Vergabeverfahren für die Schul-PCR-Tests mehr als fragwürdig

Lifebrain begrüßte am Donnerstag in einer Aussendung das Urteil: "Einmal mehr bestätigt sich damit unsere Einschätzung, dass die Vergabeverfahren für die Schul-PCR-Tests mehr als fragwürdig und bei weitem nicht korrekt abgelaufen sind", betonte Geschäftsführer Michael Havel. Es seien Preise bezahlt worden, die weit über den Kosten des "Wiener Herzeigesystems 'Alles gurgelt!' liegen - und dennoch habe sich gezeigt, dass die vom Ministerium betrauten Testsysteme in vielen Bundesländern auch von der Logistik und der Analysequalität her nicht funktionieren würden.

Anlass für Kritik

Für die SPÖ war auch dieses zweite Urteil Anlass für Kritik Richtung Freunderlwirtschaft in der ÖVP. Wie schon im Fall der "Covid-Fighters" weise auch diese Bietergemeinschaft "eine gewisse ÖVP-Nähe auf", Verbindungen eines Geschäftsführers würden bis zur niederösterreichischen Landeshauptfrau Johanna Mikl-Leitner reichen, erklärte SPÖ-Abgeordneter Rudolf Silvan in einer Aussendung. Die Feststellung des Bundesverwaltungsgerichts beweise, "dass die ÖVP keinen Respekt vor dem Gelder österreichischen Steuerzahler*innen hat" und die Republik als "Selbstbedienungsladen" ansehe.
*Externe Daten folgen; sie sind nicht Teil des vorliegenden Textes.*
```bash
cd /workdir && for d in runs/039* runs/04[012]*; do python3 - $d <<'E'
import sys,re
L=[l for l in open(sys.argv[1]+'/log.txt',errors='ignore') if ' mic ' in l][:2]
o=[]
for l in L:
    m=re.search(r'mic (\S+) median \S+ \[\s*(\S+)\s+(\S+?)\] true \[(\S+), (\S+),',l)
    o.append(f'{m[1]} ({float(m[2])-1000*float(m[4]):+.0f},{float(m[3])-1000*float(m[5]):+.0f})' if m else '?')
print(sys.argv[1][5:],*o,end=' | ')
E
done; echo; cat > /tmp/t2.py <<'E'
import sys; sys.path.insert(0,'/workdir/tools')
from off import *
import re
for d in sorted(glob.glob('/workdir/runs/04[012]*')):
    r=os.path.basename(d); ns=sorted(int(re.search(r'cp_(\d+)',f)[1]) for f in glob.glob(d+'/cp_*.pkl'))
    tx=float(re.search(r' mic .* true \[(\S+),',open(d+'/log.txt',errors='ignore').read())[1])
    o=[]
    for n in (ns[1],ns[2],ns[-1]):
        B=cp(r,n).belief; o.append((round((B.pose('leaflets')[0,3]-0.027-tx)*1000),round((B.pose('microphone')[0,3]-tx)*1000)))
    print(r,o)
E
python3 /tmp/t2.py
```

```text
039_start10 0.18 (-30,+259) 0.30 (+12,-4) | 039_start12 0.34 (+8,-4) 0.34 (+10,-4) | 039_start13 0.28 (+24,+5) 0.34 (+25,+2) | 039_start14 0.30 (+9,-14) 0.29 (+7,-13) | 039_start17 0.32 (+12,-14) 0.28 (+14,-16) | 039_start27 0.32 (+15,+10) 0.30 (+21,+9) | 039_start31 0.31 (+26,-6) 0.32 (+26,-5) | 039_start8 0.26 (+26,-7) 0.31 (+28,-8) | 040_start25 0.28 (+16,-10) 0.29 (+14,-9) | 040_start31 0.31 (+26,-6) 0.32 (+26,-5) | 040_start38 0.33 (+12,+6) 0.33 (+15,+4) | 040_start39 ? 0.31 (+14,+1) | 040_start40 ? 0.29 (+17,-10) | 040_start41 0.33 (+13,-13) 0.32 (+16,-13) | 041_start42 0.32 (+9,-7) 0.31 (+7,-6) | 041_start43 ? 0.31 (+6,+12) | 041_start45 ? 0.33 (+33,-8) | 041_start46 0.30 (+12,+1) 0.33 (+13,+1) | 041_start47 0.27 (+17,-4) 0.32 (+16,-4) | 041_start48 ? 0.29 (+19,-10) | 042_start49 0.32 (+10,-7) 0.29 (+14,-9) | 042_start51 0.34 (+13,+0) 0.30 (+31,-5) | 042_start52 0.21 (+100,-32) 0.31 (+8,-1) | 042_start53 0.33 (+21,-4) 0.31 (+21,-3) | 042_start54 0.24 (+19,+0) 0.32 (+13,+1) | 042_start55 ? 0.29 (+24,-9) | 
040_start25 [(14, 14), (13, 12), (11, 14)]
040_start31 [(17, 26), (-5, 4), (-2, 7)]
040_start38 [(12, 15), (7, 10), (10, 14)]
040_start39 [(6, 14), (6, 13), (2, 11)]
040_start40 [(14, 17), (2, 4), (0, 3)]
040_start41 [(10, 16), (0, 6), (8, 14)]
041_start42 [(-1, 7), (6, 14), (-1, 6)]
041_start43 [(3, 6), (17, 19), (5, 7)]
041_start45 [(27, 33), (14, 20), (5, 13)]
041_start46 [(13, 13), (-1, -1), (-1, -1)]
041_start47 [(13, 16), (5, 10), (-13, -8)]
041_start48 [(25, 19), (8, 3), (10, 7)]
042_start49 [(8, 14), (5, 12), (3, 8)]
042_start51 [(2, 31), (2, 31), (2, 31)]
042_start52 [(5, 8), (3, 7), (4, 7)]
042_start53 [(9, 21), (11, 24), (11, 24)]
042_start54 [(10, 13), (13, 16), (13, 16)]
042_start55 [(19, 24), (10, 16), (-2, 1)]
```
Silvan forderte die zuständigen ÖVP-Minister Martin Polaschek (Bildung) und Magnus Brunner (Finanzen) auf, Sorge zu tragen, dass sich künftige Vergaben streng am Bundesvergabegesetz orientieren. FPÖ-Bildungssprecher Hermann Brückl richtete an Polaschek hingegen die Forderung, "die Verantwortlichen für diesen neuerlichen Gesetzesverstoß zu nennen" und die Strafe von diesen Personen einzufordern. Diese "mehr als bedenklichen" Vergaben müssten aufgeklärt werden. "Es kann nämlich nicht sein, dass in periodischen Abständen das ÖVP-geführte Bildungsministerium zu Geldbußen verurteilt wird und die Strafe dann die Steuerzahler begleichen müssen", konstatierte Brückl in einer Aussendung.

Von der Strafzahlung von 350.000 Euro profitiert übrigens die heimische Forschung: Laut Bundesvergabegesetz kommen Geldbußen dem Fonds zur Förderung der wissenschaftlichen Forschung (FWF) zugute - der zufällig ebenfalls maßgeblich vom Bildungsministerium finanziert wird.